When I first met the concept of "characters" of topological groups in Pontryagin's book "Topological groups", it was defined as follows:
Let $G$ be a topological group. A character of $G$ is a homomorphism of topological groups from $G$ to the torus $T=\mathbb{R}/\mathbb{Z}$. Here, the torus $T$ has the induced topology from the usual topology of the real line $\mathbb{R}$.
I found the same definition on Wikipedia. So, I think this is a standard definition of character. But, in a lot of modern articles, it seems to me that characters are defined as follows:
Let $G$ be a topological group. A character of $G$ is a homomorphism of topological groups from $G$ to the discrete additive group $\mathbb{Q}/\mathbb{Z}$.
Clearly, these two definitions cannot be the same for all topological groups. However, if $G$ is a (discrete) finite group, then the two definitions agree.
Questions:
What kind of conditions on a topological group $G$ one needs in order to identify the two definitions of character?
If $G$ is a "profinite group", then do the two definitions agree? If the answer is yes, then how can one prove it?
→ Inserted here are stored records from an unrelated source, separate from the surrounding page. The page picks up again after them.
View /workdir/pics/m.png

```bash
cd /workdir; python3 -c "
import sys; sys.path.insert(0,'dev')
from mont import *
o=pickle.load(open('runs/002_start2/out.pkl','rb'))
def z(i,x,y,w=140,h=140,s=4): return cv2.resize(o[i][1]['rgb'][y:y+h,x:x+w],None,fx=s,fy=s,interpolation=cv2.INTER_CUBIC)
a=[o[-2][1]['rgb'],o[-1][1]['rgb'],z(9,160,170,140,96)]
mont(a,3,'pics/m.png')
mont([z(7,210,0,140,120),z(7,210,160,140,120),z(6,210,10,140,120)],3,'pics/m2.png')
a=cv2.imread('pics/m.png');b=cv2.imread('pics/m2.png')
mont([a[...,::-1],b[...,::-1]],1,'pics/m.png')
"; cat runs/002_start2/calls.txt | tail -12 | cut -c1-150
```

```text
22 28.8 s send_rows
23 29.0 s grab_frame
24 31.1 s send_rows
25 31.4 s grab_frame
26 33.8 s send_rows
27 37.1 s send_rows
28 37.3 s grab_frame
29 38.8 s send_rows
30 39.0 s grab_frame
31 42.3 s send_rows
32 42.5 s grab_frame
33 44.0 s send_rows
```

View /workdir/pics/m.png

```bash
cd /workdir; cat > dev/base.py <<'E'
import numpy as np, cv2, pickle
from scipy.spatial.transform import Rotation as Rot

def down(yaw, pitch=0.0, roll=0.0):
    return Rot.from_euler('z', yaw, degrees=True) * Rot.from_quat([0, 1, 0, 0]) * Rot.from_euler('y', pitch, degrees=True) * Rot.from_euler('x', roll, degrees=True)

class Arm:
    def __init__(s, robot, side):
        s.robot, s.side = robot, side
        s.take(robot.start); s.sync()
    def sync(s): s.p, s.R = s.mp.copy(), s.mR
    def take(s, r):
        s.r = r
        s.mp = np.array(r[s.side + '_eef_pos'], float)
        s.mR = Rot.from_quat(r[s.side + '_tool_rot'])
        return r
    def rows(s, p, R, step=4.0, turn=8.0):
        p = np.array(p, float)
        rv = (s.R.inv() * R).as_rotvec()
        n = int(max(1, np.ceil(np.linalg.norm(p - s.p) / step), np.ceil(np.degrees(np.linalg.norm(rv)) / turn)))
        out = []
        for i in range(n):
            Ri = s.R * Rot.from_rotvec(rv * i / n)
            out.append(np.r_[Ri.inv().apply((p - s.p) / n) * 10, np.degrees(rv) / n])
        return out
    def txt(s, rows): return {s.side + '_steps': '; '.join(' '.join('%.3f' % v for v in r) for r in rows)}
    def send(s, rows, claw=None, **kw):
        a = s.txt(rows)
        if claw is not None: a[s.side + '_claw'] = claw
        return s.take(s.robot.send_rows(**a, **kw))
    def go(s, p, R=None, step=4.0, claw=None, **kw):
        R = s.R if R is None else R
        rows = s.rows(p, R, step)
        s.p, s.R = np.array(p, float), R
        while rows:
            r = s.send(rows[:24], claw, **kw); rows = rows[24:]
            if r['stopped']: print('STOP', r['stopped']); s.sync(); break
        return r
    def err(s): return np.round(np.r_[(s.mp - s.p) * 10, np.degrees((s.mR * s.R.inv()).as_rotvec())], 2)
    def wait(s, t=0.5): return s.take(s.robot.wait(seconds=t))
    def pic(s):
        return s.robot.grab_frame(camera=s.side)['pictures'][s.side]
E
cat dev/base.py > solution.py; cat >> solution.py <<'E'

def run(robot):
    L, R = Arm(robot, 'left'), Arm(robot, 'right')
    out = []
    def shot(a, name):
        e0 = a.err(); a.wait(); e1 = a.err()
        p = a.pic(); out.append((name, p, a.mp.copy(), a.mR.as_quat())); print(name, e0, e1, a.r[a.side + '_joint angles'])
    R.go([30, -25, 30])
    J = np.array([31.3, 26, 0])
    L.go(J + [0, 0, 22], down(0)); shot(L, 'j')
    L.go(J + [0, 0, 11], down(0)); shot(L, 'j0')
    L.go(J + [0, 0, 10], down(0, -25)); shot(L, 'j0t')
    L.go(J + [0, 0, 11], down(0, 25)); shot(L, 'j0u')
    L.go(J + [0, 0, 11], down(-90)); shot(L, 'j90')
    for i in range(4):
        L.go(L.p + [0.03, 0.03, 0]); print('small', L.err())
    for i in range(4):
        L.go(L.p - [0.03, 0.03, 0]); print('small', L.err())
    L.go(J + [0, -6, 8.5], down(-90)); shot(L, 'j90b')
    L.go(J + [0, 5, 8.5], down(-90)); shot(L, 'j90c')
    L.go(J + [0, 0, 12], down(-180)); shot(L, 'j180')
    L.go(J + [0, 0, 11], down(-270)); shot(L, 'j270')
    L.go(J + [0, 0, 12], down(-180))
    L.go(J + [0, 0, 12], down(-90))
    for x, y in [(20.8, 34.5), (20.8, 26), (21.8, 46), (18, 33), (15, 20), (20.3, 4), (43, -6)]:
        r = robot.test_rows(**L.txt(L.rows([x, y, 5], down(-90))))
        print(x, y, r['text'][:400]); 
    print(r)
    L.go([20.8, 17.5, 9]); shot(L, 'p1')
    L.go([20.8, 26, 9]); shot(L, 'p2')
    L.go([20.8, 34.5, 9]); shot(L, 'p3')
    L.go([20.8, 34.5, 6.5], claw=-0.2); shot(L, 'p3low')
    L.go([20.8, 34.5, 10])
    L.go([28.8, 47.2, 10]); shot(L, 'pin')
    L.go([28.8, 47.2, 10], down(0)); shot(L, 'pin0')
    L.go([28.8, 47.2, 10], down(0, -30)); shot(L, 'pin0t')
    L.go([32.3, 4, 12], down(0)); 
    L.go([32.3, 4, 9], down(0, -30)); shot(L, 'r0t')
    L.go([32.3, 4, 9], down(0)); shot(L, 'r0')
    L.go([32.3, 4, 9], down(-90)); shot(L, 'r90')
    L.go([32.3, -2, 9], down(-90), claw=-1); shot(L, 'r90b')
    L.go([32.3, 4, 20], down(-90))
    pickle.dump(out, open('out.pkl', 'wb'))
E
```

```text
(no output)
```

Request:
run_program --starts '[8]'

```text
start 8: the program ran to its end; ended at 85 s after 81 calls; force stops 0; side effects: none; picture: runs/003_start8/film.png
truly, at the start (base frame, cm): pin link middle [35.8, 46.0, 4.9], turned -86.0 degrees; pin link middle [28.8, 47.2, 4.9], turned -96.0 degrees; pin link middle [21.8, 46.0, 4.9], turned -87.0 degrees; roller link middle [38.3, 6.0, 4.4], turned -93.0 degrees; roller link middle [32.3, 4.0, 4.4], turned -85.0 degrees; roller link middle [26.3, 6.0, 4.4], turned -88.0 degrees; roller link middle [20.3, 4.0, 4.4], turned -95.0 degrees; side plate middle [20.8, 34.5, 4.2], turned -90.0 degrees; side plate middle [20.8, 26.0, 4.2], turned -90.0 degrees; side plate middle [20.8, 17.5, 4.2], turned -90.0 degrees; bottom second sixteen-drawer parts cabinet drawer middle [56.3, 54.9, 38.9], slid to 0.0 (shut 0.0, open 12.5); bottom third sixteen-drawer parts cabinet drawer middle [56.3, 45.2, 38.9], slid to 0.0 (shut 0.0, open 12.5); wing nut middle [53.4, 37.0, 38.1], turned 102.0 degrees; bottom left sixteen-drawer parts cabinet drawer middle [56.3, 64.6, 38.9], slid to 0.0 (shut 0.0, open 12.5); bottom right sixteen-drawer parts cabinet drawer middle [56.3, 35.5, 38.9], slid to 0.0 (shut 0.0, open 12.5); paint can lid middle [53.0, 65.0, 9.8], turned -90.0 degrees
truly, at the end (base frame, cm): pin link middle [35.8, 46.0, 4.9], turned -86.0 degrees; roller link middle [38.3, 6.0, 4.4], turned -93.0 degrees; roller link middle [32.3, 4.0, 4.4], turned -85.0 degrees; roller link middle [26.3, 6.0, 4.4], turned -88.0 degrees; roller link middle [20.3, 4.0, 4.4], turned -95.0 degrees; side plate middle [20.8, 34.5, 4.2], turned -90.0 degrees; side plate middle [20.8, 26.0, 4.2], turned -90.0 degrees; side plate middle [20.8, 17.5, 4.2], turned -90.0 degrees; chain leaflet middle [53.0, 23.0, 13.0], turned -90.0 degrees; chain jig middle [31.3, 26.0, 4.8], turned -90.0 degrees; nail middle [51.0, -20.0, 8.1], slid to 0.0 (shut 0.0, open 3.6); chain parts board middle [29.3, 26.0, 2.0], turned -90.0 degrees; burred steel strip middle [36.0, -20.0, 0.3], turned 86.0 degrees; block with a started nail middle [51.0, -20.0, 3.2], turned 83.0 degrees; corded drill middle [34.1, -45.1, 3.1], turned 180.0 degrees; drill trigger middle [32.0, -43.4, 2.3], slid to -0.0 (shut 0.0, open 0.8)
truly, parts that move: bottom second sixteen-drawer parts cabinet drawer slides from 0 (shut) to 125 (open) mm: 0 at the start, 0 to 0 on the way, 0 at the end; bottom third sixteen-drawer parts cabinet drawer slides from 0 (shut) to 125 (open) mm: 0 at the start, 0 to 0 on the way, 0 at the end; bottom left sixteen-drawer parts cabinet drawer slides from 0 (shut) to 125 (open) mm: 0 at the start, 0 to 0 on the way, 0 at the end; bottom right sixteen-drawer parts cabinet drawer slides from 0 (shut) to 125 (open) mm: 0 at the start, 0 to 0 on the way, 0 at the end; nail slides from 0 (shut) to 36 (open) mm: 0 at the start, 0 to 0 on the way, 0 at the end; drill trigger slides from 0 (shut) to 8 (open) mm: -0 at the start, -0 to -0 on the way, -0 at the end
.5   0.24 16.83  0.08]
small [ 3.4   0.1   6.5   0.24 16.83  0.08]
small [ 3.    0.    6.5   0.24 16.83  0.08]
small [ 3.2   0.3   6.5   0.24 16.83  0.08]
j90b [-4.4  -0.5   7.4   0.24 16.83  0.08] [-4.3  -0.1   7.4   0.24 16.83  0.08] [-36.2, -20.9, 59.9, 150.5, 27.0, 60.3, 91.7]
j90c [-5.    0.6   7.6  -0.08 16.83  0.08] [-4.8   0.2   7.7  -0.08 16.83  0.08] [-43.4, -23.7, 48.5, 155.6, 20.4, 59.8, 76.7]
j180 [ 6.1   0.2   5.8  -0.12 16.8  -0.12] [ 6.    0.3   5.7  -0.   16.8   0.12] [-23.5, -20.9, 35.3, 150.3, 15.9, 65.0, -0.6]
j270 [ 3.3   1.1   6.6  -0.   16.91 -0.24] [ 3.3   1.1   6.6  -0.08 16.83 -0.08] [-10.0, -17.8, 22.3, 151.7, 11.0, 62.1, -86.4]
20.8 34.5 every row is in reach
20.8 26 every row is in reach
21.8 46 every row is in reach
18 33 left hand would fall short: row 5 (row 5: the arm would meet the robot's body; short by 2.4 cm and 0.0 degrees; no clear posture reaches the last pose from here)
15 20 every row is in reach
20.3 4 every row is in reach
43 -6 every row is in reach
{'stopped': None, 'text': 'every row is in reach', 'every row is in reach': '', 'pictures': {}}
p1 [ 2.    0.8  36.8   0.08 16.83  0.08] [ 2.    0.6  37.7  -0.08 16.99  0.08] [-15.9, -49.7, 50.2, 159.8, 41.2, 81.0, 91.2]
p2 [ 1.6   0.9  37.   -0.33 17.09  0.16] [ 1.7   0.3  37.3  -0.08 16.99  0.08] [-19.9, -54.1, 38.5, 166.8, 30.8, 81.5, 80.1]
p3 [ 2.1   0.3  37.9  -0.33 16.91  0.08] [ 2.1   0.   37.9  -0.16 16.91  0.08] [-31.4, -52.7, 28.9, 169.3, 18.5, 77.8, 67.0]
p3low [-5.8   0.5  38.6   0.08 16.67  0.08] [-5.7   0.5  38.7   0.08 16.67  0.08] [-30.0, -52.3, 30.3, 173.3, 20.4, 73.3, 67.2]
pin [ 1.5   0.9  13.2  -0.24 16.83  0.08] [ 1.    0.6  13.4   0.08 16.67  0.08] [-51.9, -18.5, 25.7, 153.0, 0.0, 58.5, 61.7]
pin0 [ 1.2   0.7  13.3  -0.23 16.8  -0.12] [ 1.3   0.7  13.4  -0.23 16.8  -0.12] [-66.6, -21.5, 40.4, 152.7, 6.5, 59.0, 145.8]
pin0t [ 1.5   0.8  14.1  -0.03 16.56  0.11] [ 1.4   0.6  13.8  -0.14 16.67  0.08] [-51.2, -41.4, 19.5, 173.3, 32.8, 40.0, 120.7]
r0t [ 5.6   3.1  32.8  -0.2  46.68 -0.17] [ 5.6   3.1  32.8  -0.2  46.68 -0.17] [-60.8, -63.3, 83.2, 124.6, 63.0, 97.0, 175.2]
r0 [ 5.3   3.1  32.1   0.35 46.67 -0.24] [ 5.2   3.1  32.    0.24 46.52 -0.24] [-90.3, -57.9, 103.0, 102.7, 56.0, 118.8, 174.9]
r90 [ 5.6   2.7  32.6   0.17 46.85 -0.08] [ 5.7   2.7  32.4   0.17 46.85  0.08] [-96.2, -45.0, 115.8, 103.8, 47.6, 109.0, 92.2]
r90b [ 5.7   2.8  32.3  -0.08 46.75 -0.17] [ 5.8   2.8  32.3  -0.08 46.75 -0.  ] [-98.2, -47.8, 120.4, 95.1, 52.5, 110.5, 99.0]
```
Please give me any advice.
Later
I found a way to answer the second question. One only needs to show the following: for any profinite group $G$ and any continuous homomorphism $f:G \to T$, the image of $f$ is finite. This statement can be shown as follows. The torus $T$ has an open neighborhood $U$ of $0$ which contains no non-trivial subgroup of $T$. Since $G$ is profinite, there exists an open normal subgroup $H$ of $G$ satisfying $H \subset f^{-1}(U)$. This implies $H \subset \ker(f)$. So, the map $f$ factors through the finite group $G/H$. This implies that the image of $f$ is finite.
Hence the two definitions of character agree for any profinite group.